To me, the content and conclusion of this article is no surprise.
After all, way back when I was LEARNING - and being diligently TAUGHT - how to use a computer, I was told many times over to remember and understand "GIGO" in the computer world: "Garbage In = Garbage Out"!!
Huxley seemingly never used a typewriter, or if he did, he learned nothing from the experience. The problem, as many typists in the 50's and 60's learned, is because there was no correction process, as soon as you mis-typed a single letter, you had to go back to the beginning. Unlike modern word processing, there was no method of storing the text up to the point of error, allowing you to restart from that point. Effectively then, if there are 50 keys on a keyboard, you have a 49/50 chance of hitting the wrong, every single time. Monkeys lacking the digital dexterity of humans, in all likelihood they would hit two keys at once jamming the keyboard (I have done that). Mathematicians can work this out, but if the script is 50,000 letters long, what is the probability of hitting the right key 50,000 times in a row? Expert typists struggle with that level of accuracy, so I cannot see it happening by chance. Again, mathematicians could I assume calculate the time it would take after so many false starts at say, 30 keystrokes per minute, but I suspect that it might well be a very long time.

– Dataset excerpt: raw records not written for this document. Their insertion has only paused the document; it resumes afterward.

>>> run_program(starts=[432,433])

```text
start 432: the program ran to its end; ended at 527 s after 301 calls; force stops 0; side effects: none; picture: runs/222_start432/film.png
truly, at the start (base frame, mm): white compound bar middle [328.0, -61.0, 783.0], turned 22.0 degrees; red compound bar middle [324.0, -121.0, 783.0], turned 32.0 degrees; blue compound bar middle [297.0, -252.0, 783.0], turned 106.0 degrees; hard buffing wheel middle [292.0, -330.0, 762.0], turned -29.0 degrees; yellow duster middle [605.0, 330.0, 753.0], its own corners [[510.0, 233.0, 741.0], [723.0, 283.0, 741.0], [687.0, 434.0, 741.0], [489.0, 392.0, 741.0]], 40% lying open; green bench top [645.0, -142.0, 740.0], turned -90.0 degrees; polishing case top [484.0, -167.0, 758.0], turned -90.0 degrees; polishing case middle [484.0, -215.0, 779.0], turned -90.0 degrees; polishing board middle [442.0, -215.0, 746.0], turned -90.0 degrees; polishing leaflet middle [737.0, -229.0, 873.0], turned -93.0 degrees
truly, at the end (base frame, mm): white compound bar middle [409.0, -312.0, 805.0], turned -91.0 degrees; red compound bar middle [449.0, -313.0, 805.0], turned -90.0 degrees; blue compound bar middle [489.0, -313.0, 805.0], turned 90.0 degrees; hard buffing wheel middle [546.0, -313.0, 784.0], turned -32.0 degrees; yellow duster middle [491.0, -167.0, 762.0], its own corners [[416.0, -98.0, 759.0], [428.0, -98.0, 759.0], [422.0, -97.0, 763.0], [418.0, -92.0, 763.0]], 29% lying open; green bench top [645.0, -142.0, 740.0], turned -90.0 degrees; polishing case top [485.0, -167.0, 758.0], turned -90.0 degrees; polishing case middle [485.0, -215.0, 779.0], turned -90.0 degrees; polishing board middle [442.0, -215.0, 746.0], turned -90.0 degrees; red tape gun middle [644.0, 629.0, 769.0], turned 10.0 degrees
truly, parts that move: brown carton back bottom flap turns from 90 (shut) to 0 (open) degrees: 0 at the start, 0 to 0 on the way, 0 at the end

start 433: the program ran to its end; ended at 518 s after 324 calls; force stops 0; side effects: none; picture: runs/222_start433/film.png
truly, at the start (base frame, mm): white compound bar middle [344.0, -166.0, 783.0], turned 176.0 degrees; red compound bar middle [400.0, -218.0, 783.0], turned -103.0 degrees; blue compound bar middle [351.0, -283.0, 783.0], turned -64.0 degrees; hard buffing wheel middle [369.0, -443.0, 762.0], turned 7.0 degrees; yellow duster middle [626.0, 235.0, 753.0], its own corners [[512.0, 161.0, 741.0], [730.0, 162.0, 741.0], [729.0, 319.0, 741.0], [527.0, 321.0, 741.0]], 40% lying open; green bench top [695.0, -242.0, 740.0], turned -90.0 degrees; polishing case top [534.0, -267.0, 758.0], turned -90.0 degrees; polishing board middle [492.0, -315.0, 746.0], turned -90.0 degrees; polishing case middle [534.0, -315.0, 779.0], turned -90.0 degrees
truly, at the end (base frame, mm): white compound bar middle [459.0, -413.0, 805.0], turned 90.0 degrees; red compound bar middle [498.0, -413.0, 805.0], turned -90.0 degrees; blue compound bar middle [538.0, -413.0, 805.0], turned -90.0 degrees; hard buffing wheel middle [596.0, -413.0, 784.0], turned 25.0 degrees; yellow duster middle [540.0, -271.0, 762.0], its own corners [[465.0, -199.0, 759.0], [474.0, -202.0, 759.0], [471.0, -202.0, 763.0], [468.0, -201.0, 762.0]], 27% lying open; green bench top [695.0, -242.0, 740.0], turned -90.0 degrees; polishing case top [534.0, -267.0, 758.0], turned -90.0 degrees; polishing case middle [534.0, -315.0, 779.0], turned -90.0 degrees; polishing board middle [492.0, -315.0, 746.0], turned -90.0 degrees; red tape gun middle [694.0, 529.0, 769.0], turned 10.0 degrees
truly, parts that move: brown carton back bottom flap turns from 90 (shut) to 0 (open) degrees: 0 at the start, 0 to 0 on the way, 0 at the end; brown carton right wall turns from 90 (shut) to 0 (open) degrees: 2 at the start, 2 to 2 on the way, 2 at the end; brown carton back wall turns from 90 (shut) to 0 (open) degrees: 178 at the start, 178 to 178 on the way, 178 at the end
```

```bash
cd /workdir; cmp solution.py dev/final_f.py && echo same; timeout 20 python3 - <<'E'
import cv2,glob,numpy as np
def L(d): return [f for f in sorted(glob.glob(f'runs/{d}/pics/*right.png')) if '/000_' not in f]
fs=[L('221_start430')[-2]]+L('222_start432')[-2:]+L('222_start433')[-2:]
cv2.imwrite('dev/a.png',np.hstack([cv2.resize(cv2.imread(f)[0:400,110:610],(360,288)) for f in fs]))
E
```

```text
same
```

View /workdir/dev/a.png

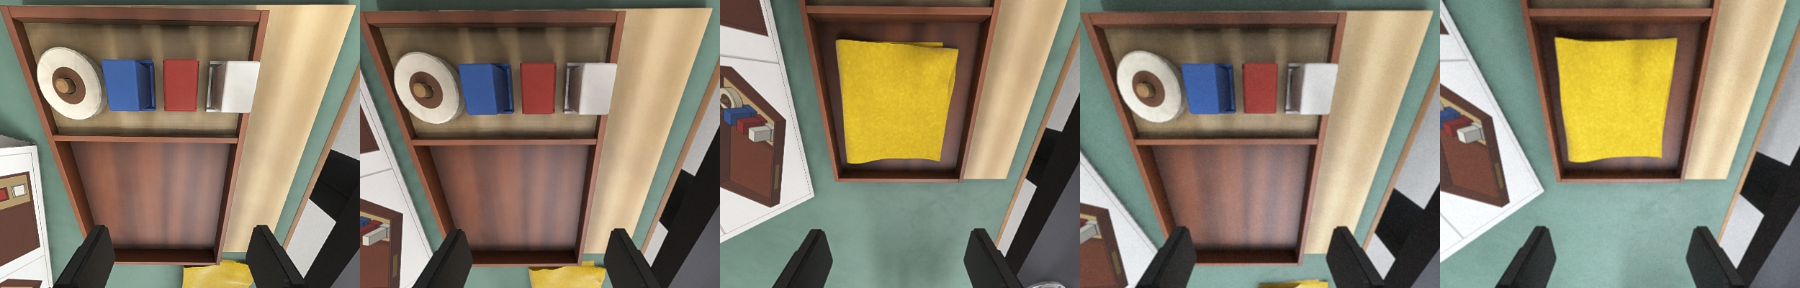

A further aspect to the "monkey magic" notion of an original living cell: It's one thing to seek an explanation to achieving a completely accurate copy of a snippet of literature, but what is commonly ignored in the argument is the incalculable incidence of near misses. ...how many mistakes are feasible? one letter, 2 letters , one word, several words etc, ad infinitum. If each imperfect attempt was on hard copy (or DNA) then the cosmos itself would be clogged beyond limit with the debris of mistakes from this one agenda alone. Now add to this the near misses of every other piece of literature ever devised, and the whole concept becomes irrational.